Workers at Tattersall Distilling in northeast Minneapolis have pushed to form a union to speak out on COVID-19 preparedness, diversity, and other issues, a move that has sent shock waves through the region’s craft beverage industry.
Over the last few weeks, a group of Tattersall workers, including bartenders and some of the distillery’s production staff, have gone back and forth with co-founders Dan Oskey and Jon Kreidler over grievances. The company is trying to reopen its cocktail room, which closed in March during the statewide shutdown of bars and restaurants to halt coronavirus.
The discussion has gotten contentious at times with protesters demonstrating outside the distillery. At a meeting last month, one of the owners threatened to call the police on a union representative.
Tattersall, which opened five years ago, is one of the most popular distillery and cocktail rooms in the Twin Cities. After the cocktail room closed, Tattersall used its distillery to make hand sanitizer and has recently started selling takeout cocktail kits.
Tattersall has about 40 full-time and part-time employees with some who fall under management, security and other roles not eligible as union members.
More than 90% of those who would be eligible have signed cards designating Unite Here Local 17, which represents more than 6,000 workers in hotels, restaurants and other hospitality establishments throughout the state, as their collective bargaining representative, according to Sheigh Freeberg, secretary-treasurer of Unite Here Local 17.

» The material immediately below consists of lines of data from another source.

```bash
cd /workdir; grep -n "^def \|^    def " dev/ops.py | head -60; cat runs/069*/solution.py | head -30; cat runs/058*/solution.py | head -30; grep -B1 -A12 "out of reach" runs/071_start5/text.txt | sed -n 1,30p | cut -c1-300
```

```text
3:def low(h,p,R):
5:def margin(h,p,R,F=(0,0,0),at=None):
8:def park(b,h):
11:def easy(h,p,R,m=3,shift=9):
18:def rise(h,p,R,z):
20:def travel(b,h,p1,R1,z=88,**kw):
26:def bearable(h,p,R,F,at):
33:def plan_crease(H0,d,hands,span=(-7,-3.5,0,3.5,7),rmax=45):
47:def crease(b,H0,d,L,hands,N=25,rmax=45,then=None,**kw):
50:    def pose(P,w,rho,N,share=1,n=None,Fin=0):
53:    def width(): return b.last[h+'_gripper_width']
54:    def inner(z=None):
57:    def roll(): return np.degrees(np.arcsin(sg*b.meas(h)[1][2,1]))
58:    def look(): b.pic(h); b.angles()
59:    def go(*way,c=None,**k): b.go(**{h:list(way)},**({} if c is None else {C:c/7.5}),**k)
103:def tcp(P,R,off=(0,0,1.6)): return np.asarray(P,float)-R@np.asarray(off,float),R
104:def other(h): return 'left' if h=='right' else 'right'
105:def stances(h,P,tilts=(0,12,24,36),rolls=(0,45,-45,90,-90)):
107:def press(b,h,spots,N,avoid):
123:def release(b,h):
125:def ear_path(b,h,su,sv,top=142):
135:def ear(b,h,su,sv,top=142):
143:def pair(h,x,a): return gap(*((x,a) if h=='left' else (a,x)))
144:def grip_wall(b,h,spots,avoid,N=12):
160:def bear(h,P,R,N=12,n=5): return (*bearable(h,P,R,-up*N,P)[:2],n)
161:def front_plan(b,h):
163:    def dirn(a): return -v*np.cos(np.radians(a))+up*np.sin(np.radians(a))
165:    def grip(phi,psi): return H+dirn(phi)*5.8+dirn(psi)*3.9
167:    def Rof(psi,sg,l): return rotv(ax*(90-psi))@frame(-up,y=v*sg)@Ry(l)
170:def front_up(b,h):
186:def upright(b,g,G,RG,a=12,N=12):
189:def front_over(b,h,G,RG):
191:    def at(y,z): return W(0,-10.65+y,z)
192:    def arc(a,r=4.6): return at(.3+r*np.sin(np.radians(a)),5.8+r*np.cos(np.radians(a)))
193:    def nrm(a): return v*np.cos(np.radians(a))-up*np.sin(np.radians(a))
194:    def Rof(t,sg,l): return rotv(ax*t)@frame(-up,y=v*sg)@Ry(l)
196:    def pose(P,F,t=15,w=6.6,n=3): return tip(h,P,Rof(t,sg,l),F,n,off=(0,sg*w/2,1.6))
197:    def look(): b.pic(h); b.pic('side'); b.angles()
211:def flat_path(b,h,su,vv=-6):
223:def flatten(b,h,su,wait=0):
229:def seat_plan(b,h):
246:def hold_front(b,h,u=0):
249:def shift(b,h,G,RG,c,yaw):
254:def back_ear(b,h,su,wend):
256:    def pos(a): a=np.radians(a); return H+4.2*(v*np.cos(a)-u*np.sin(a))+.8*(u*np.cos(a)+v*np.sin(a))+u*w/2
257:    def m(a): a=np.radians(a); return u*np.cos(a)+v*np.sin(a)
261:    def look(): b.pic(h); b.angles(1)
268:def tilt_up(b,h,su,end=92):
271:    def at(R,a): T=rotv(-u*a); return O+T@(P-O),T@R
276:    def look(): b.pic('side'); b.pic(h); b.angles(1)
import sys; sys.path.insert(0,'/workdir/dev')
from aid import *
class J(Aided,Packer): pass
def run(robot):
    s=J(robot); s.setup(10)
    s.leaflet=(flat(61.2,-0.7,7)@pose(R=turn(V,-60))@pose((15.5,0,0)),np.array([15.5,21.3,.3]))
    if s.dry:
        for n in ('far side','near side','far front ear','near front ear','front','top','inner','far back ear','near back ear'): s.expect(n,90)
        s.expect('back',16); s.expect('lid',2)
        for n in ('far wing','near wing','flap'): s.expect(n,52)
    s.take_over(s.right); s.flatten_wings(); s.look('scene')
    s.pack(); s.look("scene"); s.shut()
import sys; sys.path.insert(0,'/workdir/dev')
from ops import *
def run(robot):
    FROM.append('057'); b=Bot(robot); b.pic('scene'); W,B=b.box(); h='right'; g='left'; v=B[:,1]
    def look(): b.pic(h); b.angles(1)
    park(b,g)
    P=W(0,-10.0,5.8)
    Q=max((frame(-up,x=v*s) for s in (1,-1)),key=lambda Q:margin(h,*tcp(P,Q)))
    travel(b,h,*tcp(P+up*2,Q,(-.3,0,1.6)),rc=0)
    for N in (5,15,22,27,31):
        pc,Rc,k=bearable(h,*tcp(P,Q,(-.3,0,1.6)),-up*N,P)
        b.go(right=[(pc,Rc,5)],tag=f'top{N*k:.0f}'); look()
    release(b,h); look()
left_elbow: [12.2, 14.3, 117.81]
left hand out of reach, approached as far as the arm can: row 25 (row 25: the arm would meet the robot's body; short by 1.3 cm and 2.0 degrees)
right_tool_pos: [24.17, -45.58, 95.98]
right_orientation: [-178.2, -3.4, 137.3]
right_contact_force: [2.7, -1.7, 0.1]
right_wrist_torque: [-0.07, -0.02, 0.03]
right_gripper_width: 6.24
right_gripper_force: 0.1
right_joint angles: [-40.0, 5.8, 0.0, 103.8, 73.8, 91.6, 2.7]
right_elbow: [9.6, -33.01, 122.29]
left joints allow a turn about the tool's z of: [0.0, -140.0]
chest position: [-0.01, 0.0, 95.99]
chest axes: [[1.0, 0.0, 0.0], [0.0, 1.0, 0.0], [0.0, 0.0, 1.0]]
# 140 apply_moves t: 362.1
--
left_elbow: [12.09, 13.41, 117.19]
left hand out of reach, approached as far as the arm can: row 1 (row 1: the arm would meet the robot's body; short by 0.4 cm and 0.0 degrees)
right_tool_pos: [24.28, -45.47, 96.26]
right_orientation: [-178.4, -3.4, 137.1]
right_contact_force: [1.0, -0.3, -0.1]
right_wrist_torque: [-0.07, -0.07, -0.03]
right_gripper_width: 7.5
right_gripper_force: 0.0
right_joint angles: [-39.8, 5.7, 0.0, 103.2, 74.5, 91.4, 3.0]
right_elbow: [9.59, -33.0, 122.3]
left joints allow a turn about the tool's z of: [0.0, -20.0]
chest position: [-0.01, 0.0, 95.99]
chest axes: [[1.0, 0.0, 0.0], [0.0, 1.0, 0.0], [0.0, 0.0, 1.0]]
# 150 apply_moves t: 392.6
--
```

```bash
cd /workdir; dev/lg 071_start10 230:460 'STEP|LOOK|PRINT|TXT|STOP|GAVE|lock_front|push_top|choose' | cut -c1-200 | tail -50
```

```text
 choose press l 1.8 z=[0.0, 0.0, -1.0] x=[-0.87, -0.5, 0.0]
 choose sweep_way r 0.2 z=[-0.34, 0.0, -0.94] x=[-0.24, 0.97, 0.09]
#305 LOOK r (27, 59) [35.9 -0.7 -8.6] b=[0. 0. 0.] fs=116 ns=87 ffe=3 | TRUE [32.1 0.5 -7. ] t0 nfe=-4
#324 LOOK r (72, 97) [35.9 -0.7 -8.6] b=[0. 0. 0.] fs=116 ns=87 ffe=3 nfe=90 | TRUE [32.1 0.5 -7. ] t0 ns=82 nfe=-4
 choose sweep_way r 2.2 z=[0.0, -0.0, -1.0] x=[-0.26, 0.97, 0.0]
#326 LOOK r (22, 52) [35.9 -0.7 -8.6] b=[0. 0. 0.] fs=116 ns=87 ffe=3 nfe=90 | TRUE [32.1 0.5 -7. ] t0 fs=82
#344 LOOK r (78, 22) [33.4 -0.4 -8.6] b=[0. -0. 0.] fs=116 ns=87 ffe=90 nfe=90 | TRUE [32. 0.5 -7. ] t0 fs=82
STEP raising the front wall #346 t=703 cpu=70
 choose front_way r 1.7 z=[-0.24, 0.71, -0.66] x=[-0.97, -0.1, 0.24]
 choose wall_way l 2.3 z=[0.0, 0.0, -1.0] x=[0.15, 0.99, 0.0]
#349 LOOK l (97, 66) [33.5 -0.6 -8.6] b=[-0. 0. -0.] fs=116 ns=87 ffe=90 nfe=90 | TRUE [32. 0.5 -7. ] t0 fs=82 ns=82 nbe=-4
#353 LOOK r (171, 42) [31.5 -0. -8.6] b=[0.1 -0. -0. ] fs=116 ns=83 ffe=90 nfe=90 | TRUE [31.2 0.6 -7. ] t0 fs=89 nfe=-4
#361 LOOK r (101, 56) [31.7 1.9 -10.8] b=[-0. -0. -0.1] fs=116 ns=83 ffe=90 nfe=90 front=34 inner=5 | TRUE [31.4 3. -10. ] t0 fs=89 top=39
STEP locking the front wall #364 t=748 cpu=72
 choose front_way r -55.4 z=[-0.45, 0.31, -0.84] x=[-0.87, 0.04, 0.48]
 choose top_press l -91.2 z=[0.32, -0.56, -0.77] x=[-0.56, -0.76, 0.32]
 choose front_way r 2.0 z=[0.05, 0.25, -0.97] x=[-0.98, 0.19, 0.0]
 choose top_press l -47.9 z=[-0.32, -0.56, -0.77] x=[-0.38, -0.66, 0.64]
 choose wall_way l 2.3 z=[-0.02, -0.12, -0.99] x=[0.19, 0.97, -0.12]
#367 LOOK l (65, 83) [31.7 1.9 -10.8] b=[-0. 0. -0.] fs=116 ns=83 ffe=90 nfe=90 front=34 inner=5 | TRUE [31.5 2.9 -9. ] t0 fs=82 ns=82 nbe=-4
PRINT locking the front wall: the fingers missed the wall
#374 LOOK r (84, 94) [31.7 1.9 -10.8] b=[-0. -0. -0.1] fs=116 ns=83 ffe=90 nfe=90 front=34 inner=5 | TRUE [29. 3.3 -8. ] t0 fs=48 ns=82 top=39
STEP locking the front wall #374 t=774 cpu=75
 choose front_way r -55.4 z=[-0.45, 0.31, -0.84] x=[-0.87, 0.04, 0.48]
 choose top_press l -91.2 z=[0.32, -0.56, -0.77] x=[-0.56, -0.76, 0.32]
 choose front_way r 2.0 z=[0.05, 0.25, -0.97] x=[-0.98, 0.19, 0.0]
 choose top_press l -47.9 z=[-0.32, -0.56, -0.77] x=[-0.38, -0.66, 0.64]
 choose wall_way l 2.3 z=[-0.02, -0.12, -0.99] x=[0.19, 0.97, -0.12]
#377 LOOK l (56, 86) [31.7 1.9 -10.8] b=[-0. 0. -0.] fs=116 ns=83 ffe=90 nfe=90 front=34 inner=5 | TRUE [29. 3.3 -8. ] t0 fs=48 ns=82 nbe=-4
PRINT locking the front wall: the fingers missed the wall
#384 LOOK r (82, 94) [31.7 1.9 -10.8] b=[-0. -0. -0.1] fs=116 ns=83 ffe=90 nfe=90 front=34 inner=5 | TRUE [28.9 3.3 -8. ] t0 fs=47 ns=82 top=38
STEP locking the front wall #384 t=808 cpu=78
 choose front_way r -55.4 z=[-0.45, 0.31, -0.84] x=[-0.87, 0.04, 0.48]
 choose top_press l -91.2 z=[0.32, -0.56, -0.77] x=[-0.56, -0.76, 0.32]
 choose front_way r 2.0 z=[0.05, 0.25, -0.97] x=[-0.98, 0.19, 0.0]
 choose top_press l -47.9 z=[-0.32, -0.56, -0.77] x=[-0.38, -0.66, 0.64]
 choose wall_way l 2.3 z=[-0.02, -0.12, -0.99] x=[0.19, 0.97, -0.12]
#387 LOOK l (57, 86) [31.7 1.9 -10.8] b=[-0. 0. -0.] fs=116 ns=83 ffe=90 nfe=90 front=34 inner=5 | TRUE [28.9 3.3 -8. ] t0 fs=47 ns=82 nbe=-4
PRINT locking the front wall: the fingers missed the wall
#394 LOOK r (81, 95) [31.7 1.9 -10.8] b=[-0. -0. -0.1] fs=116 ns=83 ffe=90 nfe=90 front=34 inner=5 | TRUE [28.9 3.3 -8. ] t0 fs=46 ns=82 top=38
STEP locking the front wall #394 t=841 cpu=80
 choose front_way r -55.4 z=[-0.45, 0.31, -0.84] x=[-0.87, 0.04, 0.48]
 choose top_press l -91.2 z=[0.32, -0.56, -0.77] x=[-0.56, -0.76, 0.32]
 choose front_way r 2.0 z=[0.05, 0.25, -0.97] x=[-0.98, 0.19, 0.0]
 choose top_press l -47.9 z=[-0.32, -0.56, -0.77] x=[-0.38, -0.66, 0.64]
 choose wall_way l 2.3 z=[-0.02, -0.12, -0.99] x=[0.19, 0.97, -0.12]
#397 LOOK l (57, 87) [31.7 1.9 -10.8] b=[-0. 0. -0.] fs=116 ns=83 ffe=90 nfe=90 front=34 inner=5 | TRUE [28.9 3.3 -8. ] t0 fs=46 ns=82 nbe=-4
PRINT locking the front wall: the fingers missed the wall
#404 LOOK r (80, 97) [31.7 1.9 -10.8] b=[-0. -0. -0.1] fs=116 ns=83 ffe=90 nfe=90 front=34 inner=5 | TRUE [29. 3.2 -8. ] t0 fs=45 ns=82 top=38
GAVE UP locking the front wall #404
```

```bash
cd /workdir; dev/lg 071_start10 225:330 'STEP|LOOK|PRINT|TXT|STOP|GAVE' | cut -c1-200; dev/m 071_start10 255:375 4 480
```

Bryce Laine, who has been a bartender at Tattersall since it first opened, said some workers felt its leaders had been too vague about the COVID-19 safety measures when assessing staffing availability during reopening discussions. He also said workers were blindsided by the prospect that not everyone may be able to return to work and later that people would need to reinterview for jobs.
“There’s been plenty of times in the past when we have in so many words been told this is how it’s going to be and if you don’t like it here’s the door,” Laine said. “We have been told that we are replaceable.”
Laine said the distillery has also had issues being inclusive as Laine has heard from co-workers about racially insensitive statements other employees have made and harassment from customers.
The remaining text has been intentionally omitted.